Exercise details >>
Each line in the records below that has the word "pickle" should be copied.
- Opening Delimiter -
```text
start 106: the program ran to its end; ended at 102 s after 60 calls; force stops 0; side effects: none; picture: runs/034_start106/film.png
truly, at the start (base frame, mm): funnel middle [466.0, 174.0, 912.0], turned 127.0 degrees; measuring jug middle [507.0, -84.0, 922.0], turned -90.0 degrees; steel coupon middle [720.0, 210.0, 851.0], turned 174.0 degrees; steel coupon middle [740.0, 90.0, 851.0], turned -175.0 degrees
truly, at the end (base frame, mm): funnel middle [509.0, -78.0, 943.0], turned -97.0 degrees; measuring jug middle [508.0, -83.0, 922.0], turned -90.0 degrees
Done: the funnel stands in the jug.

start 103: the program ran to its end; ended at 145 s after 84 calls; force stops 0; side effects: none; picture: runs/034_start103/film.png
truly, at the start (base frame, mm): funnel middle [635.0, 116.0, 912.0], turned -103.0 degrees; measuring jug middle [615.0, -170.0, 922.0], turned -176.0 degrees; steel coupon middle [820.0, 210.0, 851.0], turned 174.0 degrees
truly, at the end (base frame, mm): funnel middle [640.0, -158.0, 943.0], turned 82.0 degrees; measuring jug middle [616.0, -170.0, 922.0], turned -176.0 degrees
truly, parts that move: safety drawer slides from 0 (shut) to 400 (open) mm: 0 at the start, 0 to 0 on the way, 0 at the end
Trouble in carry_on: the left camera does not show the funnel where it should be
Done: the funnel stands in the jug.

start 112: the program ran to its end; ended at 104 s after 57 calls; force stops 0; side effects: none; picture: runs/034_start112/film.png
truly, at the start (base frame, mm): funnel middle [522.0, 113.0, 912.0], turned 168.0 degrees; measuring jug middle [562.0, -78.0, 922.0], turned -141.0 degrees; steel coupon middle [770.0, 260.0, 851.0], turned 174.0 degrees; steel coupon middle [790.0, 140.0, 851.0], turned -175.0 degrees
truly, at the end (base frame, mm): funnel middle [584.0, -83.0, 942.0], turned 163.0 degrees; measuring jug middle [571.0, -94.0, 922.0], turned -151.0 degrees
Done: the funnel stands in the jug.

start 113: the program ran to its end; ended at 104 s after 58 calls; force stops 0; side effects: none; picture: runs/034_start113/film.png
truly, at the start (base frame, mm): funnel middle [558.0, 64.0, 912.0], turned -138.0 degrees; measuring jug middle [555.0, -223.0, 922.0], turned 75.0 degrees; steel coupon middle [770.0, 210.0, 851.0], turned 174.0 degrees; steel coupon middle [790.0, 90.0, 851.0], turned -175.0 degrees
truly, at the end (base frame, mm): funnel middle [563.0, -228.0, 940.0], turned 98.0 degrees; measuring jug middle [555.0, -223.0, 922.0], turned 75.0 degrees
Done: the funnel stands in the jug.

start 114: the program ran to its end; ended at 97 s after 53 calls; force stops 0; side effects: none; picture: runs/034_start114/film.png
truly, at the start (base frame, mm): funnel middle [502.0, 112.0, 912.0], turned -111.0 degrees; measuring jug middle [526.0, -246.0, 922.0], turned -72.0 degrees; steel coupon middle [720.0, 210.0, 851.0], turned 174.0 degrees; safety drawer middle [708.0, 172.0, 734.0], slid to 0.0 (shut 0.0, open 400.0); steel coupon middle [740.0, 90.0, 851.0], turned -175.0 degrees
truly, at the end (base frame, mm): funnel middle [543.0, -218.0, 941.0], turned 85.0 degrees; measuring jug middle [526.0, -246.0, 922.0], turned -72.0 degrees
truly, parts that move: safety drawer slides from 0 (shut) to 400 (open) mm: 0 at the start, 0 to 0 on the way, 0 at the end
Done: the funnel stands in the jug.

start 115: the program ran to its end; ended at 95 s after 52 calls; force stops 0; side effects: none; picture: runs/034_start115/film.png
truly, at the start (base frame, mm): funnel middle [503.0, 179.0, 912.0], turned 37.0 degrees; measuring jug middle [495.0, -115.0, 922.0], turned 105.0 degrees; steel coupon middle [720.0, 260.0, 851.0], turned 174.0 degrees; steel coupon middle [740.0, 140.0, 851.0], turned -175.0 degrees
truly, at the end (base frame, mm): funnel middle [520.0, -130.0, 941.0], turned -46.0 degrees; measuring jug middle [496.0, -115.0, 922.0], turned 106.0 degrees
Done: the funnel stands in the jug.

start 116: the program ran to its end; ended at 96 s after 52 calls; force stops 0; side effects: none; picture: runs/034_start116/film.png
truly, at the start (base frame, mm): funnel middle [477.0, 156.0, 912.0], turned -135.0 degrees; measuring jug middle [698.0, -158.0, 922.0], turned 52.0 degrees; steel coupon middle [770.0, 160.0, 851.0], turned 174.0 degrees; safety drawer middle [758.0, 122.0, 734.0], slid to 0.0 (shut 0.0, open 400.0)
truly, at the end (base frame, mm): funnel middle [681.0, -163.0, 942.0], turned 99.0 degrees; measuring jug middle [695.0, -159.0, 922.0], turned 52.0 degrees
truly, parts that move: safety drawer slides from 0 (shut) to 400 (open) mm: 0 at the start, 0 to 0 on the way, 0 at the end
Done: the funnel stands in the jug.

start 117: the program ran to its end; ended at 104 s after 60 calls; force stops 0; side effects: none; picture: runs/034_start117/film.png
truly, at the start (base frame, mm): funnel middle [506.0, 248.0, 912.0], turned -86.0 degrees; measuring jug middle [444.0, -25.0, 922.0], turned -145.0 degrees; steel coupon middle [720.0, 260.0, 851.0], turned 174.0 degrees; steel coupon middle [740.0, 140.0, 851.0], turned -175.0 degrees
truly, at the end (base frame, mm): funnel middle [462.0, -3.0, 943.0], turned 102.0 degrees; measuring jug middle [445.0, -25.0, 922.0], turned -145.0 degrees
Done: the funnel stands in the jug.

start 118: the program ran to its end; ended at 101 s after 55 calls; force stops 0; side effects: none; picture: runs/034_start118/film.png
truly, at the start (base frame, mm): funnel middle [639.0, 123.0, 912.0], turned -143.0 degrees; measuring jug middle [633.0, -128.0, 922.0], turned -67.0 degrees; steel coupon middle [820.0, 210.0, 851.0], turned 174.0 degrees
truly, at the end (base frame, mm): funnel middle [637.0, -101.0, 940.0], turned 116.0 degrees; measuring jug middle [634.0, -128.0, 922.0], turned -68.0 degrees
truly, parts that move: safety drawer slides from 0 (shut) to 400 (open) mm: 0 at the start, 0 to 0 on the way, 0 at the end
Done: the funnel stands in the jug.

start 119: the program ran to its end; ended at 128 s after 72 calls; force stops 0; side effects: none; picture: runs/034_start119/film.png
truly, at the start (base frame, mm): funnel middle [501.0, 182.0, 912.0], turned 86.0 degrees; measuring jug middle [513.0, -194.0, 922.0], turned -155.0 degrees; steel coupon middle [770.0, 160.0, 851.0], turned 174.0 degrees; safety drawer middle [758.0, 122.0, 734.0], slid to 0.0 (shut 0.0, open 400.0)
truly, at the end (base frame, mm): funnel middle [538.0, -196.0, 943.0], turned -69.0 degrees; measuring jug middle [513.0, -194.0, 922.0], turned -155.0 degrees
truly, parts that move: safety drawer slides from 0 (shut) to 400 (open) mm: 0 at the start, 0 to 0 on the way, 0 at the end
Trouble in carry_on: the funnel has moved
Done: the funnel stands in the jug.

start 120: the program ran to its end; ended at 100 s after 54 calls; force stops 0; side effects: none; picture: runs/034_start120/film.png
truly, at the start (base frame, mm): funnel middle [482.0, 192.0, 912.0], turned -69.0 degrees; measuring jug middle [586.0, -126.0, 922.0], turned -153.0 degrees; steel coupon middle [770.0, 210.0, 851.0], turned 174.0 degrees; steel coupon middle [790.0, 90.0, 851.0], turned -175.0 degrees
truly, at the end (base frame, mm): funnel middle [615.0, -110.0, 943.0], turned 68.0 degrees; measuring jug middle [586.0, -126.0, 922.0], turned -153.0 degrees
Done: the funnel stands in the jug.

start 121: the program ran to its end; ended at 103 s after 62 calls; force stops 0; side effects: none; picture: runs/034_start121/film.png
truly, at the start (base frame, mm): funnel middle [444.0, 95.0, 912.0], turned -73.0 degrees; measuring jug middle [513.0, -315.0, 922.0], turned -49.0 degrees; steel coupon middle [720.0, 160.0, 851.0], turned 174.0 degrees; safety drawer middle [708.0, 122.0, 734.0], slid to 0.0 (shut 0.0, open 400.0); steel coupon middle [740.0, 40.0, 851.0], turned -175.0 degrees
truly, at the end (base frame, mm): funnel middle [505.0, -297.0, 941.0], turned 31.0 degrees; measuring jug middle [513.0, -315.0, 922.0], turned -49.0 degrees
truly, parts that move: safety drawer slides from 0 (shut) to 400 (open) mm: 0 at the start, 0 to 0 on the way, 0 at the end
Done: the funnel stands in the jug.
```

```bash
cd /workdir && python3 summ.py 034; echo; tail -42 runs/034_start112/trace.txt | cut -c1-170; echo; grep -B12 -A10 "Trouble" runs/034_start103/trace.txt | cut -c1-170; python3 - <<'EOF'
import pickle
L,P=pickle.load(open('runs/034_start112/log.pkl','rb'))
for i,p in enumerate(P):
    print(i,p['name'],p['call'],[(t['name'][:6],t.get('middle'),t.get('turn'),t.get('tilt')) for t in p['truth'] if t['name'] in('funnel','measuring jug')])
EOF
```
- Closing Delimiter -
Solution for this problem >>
import pickle
L,P=pickle.load(open('runs/034_start112/log.pkl','rb'))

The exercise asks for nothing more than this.